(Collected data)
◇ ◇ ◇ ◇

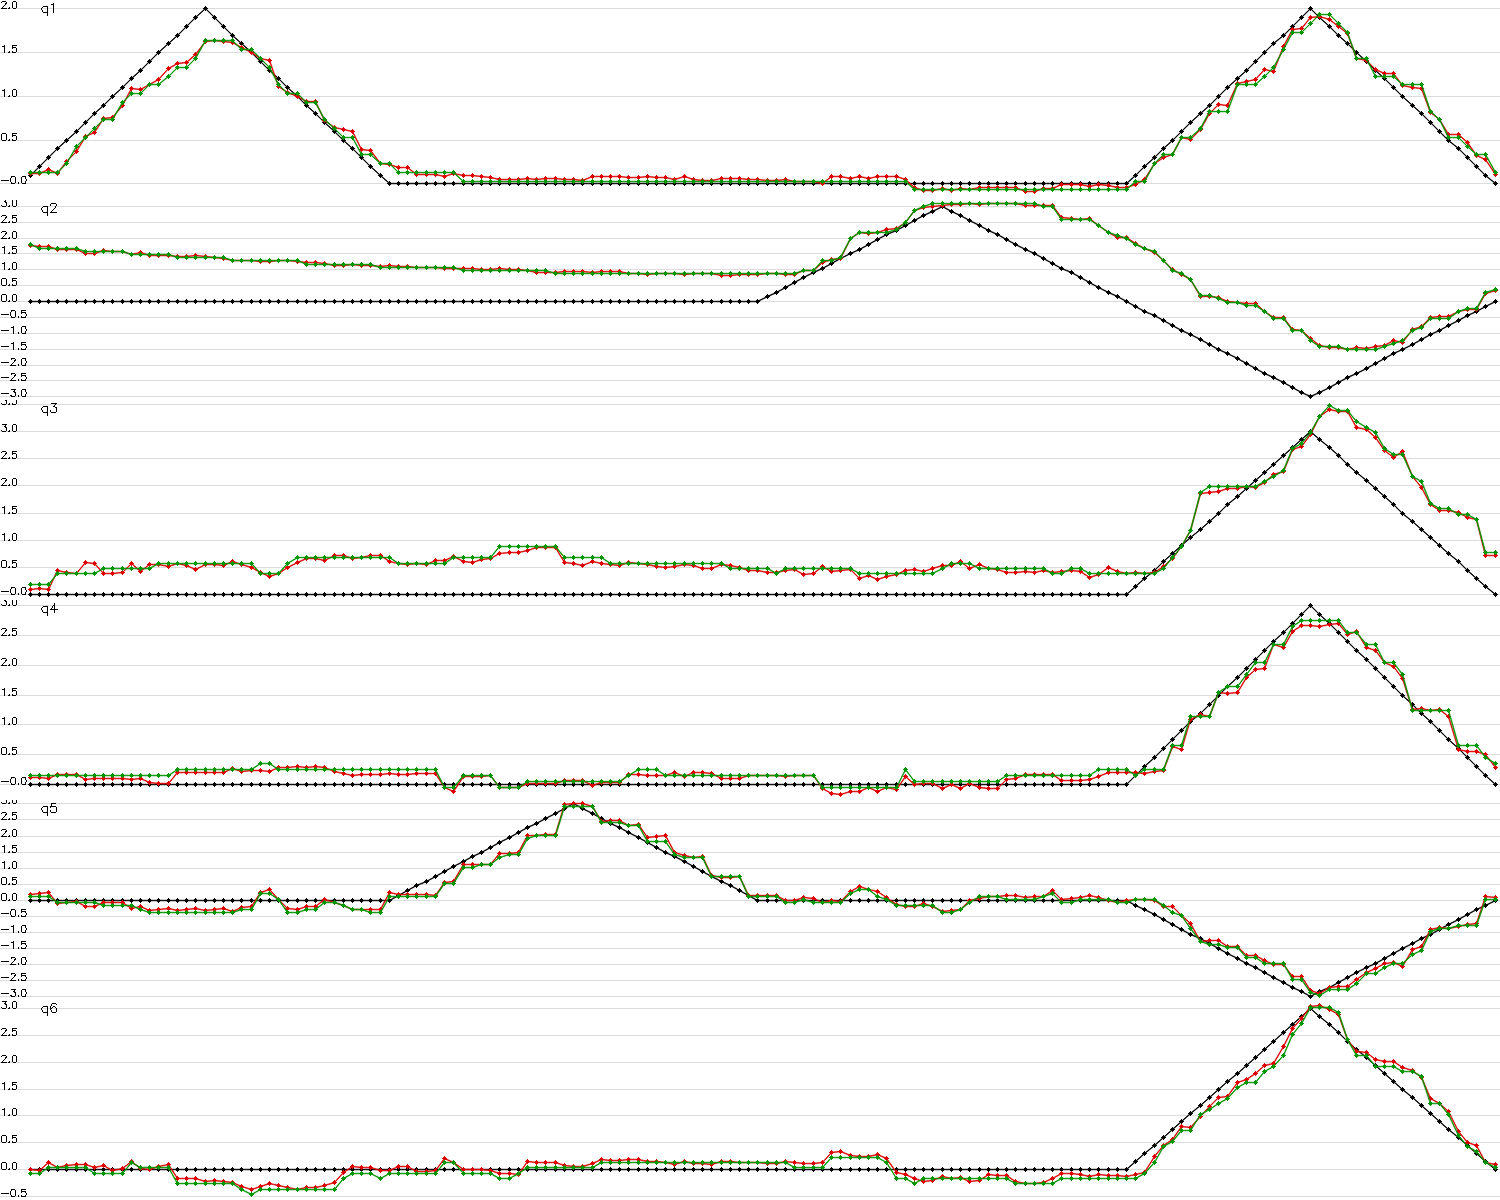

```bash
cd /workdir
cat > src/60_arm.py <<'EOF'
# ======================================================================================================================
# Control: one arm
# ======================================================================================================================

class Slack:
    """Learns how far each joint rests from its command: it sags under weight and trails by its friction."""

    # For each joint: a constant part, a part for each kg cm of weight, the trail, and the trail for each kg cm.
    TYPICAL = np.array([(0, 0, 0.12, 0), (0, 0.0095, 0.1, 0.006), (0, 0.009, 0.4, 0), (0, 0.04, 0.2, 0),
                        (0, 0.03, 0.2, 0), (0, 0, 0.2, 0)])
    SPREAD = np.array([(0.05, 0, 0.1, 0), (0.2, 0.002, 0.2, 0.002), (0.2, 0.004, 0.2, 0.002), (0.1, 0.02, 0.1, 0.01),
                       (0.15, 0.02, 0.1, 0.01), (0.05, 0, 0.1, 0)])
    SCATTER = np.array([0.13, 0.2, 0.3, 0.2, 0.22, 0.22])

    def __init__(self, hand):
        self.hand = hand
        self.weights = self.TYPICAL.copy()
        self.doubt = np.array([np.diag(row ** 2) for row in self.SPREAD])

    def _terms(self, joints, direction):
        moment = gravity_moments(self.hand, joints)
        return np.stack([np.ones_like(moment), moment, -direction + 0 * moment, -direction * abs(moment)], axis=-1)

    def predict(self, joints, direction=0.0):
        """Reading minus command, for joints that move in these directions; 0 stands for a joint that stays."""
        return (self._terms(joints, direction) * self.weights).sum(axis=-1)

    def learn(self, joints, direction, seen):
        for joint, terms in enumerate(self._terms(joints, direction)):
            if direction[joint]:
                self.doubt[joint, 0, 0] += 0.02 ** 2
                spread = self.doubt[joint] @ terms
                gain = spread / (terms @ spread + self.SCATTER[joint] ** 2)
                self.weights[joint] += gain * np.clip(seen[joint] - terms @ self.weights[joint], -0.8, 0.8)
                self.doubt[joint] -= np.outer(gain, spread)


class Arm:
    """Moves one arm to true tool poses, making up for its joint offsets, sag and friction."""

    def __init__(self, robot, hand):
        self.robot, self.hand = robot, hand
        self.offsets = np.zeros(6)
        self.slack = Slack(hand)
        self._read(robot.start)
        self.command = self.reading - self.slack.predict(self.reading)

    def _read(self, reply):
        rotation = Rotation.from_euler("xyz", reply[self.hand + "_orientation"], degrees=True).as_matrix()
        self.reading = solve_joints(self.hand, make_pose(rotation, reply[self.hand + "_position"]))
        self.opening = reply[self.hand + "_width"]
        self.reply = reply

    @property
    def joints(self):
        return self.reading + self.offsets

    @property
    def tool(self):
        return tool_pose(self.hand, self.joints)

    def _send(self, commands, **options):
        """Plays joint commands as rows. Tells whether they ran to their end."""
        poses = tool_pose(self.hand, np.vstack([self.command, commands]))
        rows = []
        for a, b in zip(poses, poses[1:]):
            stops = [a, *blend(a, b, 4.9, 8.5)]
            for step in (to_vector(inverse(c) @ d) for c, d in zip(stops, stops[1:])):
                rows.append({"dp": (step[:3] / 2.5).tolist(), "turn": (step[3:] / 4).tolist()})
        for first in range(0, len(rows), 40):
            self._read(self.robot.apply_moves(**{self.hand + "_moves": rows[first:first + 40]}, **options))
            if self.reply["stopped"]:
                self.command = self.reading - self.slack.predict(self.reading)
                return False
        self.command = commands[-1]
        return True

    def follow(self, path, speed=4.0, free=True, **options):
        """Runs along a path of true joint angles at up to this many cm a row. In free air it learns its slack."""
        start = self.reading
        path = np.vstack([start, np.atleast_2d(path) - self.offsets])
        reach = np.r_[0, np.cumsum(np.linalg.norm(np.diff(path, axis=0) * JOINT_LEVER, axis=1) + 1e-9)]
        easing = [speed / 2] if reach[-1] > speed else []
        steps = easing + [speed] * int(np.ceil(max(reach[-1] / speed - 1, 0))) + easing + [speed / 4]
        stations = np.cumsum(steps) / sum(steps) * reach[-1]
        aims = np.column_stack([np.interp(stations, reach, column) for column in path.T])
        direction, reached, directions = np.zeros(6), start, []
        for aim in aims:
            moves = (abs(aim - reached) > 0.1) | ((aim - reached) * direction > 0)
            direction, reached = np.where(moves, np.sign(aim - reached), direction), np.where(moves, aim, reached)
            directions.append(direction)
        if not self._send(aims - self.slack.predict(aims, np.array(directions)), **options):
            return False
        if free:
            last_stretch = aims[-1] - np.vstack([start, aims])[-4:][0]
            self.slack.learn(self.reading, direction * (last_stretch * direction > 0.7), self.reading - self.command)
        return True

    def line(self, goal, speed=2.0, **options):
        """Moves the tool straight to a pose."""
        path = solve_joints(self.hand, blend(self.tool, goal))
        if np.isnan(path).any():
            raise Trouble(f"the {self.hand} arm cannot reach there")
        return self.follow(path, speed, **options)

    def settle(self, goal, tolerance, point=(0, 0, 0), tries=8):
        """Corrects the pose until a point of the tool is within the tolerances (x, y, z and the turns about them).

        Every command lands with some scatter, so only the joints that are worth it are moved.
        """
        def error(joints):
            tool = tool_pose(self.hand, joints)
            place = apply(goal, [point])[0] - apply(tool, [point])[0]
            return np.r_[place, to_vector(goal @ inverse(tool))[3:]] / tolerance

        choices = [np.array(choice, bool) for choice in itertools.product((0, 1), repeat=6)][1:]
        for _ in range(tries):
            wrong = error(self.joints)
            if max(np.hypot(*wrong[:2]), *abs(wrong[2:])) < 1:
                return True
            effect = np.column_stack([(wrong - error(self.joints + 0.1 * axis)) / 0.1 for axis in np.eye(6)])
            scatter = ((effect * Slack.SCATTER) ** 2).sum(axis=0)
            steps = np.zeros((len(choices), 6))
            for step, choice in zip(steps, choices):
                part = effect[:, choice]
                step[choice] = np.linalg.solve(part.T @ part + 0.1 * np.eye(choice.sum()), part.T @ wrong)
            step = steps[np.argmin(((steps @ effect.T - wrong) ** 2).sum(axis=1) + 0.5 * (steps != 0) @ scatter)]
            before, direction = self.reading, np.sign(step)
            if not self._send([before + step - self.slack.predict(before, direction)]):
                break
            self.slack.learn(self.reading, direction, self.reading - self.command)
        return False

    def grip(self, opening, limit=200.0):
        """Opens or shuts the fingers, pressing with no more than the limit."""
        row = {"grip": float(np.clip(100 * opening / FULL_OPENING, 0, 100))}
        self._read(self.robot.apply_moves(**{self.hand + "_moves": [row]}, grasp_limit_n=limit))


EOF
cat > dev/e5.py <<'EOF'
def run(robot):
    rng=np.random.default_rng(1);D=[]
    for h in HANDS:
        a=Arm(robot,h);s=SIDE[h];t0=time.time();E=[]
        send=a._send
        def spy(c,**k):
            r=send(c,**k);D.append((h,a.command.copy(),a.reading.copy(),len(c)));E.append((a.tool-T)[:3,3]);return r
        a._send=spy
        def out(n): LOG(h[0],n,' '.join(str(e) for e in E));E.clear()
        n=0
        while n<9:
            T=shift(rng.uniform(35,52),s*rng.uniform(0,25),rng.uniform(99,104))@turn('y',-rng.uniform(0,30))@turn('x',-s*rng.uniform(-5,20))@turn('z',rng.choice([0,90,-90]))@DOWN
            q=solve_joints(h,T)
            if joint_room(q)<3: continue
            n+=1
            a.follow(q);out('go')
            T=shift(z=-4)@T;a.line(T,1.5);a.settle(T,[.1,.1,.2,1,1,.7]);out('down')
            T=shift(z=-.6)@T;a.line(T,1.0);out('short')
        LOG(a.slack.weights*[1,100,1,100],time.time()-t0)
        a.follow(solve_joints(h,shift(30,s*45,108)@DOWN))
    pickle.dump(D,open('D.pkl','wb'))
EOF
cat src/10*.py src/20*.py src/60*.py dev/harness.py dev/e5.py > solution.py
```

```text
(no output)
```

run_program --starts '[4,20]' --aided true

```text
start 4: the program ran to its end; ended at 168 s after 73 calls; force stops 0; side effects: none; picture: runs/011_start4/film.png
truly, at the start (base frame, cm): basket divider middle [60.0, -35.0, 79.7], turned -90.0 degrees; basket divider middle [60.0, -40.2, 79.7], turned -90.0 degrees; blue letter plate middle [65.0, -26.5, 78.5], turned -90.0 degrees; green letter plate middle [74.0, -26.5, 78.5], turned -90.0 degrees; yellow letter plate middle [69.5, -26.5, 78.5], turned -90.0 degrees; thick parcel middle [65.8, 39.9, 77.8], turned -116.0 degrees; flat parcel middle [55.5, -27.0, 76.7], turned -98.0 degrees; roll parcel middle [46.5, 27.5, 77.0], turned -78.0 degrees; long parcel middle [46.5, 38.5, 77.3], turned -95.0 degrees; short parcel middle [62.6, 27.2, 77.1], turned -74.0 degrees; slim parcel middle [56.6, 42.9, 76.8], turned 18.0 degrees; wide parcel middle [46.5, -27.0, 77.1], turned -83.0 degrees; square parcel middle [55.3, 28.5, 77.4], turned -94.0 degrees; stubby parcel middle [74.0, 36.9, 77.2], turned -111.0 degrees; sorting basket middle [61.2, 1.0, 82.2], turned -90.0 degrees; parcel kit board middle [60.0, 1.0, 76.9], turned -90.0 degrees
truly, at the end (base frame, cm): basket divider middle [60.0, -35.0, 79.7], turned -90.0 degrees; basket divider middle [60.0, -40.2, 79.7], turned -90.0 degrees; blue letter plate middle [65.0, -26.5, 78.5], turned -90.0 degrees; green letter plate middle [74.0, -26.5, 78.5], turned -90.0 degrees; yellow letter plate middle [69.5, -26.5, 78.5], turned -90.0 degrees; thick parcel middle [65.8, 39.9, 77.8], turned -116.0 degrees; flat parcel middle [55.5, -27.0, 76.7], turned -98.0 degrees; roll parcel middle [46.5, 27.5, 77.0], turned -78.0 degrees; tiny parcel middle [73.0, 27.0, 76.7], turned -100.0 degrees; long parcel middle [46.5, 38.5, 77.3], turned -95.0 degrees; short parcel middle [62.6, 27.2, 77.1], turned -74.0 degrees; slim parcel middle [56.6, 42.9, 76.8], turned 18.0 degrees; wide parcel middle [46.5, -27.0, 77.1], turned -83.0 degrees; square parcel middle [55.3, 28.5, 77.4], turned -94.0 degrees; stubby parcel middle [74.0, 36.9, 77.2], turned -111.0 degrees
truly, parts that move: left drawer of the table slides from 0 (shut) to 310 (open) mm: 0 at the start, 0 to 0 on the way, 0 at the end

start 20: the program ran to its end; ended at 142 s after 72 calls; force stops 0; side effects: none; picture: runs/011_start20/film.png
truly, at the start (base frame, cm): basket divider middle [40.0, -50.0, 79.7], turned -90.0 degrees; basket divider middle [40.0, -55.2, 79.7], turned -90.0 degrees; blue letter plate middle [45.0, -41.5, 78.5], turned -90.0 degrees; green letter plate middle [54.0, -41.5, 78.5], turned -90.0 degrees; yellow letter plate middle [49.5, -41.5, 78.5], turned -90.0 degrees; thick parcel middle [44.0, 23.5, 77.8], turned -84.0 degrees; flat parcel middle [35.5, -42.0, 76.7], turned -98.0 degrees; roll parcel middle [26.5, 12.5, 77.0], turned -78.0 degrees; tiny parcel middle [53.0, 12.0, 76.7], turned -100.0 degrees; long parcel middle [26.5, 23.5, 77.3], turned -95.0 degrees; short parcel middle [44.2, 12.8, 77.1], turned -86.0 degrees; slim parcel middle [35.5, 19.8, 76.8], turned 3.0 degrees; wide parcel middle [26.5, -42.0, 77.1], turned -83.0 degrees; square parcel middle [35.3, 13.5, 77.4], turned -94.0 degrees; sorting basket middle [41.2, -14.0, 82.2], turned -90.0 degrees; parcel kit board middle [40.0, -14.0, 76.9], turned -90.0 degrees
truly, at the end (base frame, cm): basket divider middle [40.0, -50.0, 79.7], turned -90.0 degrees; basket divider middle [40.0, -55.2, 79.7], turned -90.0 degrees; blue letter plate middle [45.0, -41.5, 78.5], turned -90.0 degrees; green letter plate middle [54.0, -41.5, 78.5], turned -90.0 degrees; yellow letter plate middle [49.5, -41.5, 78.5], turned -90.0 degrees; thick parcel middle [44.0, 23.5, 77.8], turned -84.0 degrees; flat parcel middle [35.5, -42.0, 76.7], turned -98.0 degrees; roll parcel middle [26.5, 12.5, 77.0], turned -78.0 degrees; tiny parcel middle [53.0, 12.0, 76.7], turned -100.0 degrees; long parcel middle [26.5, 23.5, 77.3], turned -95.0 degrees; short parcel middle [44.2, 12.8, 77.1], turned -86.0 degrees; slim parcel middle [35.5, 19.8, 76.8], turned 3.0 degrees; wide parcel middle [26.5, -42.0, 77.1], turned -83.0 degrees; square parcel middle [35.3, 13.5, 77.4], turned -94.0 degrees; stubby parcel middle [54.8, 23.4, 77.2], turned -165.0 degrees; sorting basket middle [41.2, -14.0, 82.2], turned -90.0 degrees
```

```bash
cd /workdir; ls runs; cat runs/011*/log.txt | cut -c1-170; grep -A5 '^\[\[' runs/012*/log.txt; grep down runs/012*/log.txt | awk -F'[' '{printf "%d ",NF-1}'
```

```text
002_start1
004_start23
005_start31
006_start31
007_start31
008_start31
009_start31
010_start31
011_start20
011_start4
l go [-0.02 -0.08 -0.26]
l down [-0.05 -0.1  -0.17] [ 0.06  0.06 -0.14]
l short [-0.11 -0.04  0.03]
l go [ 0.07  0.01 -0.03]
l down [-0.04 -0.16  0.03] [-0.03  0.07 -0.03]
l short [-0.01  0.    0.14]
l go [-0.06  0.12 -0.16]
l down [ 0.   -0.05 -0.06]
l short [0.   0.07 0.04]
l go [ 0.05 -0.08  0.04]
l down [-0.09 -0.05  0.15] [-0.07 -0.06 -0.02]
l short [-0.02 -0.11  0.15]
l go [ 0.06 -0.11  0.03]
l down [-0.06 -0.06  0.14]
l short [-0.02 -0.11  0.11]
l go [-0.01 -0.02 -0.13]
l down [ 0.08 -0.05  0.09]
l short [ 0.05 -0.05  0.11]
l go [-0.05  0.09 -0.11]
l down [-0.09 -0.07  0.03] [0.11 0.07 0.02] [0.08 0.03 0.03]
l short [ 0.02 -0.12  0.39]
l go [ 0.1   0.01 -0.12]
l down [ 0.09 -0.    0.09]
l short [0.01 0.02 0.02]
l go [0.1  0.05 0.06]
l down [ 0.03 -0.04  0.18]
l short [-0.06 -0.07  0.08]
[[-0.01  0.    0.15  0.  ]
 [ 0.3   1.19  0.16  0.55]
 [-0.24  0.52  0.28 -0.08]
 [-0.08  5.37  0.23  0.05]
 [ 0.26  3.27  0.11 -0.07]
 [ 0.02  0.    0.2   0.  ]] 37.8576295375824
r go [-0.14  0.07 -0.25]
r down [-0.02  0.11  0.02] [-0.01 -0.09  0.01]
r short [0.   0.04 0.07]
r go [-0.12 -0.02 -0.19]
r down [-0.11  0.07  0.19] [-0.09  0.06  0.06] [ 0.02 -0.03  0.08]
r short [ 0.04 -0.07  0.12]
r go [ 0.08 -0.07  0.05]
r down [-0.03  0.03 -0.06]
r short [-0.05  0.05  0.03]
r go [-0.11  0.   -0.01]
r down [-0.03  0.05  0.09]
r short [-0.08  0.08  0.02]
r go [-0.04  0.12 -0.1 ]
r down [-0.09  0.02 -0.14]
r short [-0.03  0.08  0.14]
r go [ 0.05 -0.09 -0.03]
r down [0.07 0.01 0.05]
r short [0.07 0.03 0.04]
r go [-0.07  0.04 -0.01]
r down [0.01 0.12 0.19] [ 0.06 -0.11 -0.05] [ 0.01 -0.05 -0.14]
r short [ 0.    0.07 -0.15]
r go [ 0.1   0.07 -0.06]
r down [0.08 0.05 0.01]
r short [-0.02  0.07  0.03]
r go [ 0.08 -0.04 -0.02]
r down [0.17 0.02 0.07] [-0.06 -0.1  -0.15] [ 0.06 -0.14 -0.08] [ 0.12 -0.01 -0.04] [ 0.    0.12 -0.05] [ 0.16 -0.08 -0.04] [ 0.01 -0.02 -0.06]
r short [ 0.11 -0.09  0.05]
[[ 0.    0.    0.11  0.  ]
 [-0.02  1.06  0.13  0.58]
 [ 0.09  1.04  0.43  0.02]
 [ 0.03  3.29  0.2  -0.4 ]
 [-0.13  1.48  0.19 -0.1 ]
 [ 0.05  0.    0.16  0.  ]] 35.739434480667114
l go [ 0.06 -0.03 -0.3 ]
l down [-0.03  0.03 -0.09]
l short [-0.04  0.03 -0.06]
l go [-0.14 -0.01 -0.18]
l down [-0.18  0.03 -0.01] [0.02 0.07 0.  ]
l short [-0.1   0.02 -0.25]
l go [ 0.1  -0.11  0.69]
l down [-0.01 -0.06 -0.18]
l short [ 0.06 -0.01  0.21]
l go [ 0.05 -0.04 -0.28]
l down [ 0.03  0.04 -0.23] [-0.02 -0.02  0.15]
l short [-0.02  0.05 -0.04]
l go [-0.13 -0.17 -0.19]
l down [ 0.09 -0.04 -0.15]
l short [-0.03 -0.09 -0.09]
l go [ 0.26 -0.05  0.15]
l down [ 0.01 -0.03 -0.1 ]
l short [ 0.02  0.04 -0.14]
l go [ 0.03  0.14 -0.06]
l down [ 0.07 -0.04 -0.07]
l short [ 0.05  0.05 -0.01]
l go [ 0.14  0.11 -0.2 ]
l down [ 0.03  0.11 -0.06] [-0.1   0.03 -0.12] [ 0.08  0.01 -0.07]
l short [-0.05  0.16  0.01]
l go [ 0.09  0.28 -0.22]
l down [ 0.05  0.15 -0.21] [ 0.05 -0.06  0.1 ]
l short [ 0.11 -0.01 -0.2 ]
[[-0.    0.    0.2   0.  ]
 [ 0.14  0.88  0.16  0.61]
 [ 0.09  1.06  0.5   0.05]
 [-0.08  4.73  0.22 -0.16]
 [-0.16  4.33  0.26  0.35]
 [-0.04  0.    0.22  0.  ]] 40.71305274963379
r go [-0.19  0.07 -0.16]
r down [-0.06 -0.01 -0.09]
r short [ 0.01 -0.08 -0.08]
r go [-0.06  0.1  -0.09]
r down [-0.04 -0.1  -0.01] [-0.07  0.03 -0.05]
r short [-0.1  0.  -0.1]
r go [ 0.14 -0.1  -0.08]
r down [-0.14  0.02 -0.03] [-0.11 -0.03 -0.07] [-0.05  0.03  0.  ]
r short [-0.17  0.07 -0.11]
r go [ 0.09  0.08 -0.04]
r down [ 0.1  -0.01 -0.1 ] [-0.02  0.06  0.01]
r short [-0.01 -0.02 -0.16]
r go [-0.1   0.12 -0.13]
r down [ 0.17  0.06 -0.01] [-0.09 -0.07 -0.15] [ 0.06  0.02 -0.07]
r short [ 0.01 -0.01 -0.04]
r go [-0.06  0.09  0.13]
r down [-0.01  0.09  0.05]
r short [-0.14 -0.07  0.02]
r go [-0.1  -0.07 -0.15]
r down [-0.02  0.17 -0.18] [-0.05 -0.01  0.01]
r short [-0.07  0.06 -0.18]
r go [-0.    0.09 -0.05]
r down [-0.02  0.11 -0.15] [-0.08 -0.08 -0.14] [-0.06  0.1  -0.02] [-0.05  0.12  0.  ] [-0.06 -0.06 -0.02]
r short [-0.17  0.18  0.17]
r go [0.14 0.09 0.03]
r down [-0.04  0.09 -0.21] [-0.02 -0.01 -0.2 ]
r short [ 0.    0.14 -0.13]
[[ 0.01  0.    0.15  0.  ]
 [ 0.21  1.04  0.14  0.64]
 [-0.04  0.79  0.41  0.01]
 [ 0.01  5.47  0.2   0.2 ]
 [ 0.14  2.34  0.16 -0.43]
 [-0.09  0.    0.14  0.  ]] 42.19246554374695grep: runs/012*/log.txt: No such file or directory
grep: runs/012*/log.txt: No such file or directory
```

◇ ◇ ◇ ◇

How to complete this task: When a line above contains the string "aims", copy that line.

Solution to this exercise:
        aims = np.column_stack([np.interp(stations, reach, column) for column in path.T])
        for aim in aims:
        if not self._send(aims - self.slack.predict(aims, np.array(directions)), **options):
            last_stretch = aims[-1] - np.vstack([start, aims])[-4:][0]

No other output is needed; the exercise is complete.